Aaron Krol: What I Am Is A Piss-Poor Novelist

“We’ve had fruitflies,” I said, flicking my hand at the bowl
where two plums sat mashed together under a film of Saran Wrap.
She pulled the shoulder of her blouse up to hide her bra strap
and some lace jiggled at belly level. When she walked, the whole

kitchen set groaned. Yowzah, thought the dog from his time vortex,
up to his muzzle in scrambled-up innards. I’d let her scratch the good spot.
“That’s not it exactly,” I said. “It’s more like I’ve got
fruitflies of the brain. Like I’m walking from cortex to cortex

clapping my hands at them and shouting. My head’s made of frosted glass
and I’m the light trying to squeeze through.” She’d crept up beside
the liquor cabinet, purring: “You’re a poet?” “That’s right,” I lied,
as a drink poured itself on the counter.
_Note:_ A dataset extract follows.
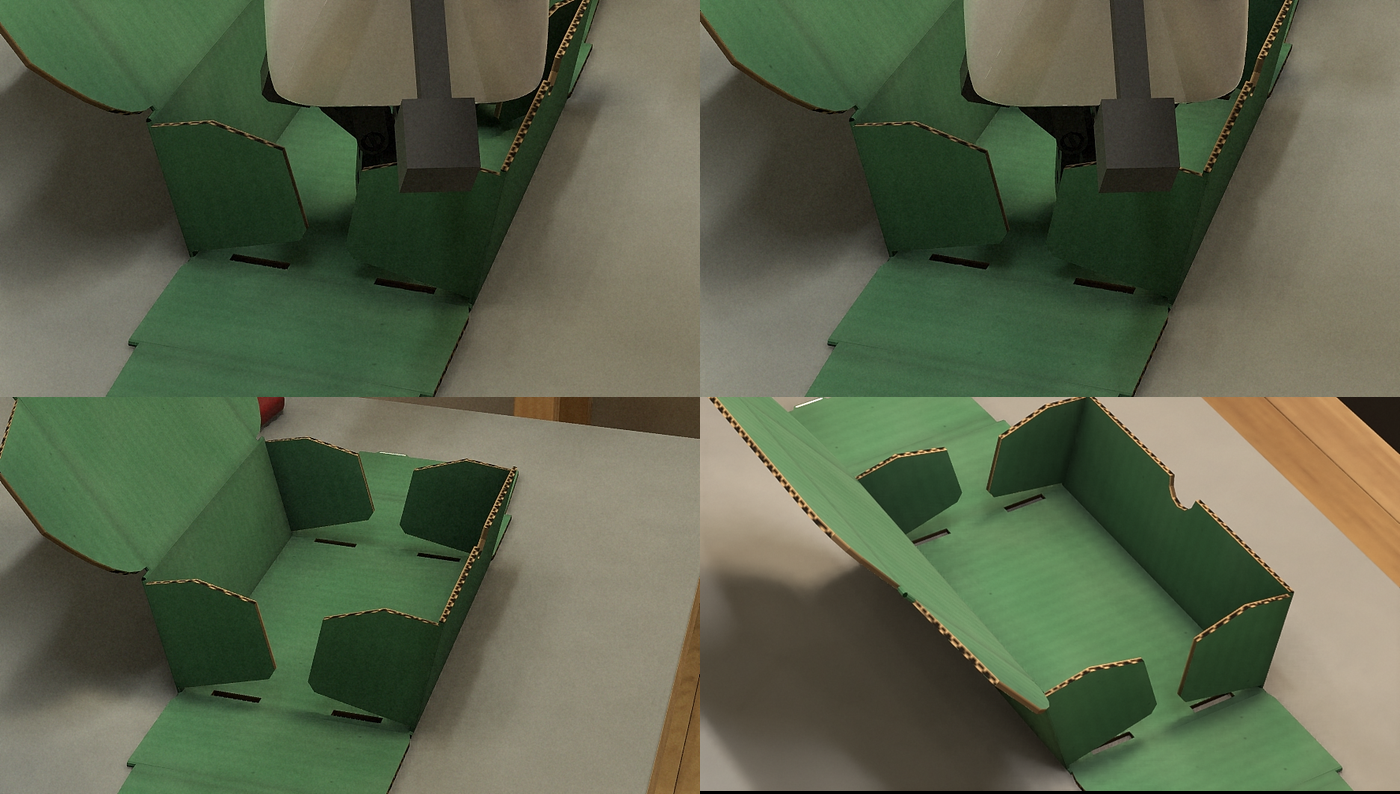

Get a load of that ass,

the dog added from somewhere in the 16th century.
The sirens were getting closer and the clock on the bomb
read DUCK. “Listen,” she whispered, while the intercom
tracked footsteps up the front stairs. “You didn’t mention me

to anyone, did you?” That’s when I knew that she didn’t know that I didn’t
even know her name. Her hand brushed against my arm
and my heart went off like a carbon monoxide alarm.
Here I was with a smoking dame, the address where the diamonds were hidden,

an email chain leading back to the governor, and it still wasn’t nine in the morning.
A jukebox downstairs belched out Frank Sinatra, and she clutched
me so tight to her hip, I could feel our .45 revolvers touch.
All at once, in a flash, before I could blink, suddenly, and without warning,

I remembered my childhood. I was fourteen years old, walking the dog
along the reservoir, our breath leaving jet trails in the frosty air.
Warming my hands in his fur. Then going home, where
my father would beat me and then stir eggnog

with the same wooden spoon. Hunched over the cast-iron pot, every
night of the Advent calendar, coaxing the rum to bubble
and splash yolk on his flannel shirt. Just watching him was asking for trouble.
But I couldn’t stand there lost in quiet reverie

shining insights into my character. Something was amiss.
Back in media res, the phone was ringing with news
from the police chief – but the lines had been cut. Somehow all the clues
led straight to her: so hot-blooded you could burn your tongue on a kiss,

yet concealing the cold heart of an unreliable narrator.
There was no time to think. The street outside had fallen silent
and my martini was rippling gently on the kitchen island.
“Look out!” I ejaculated, tackling her against the refrigerator

as the window splintered into a hundred thousand pieces.
Her breasts were throbbing so hard, I almost didn’t notice my head spinning
from the effects of the chlorotoxin. I should have seen it from the beginning –
she’d laid out her plan like a plate of artisanal cheeses

and I’d been too slow on the uptake. As I gave in to the dizzy
loss of sensation, her laugh echoed like a face through a hall of mirrors.
Meanwhile, Henry VIII was scratching someone behind his ears.
Goddammit, thought the dog. I was sure we’d see them getting busy.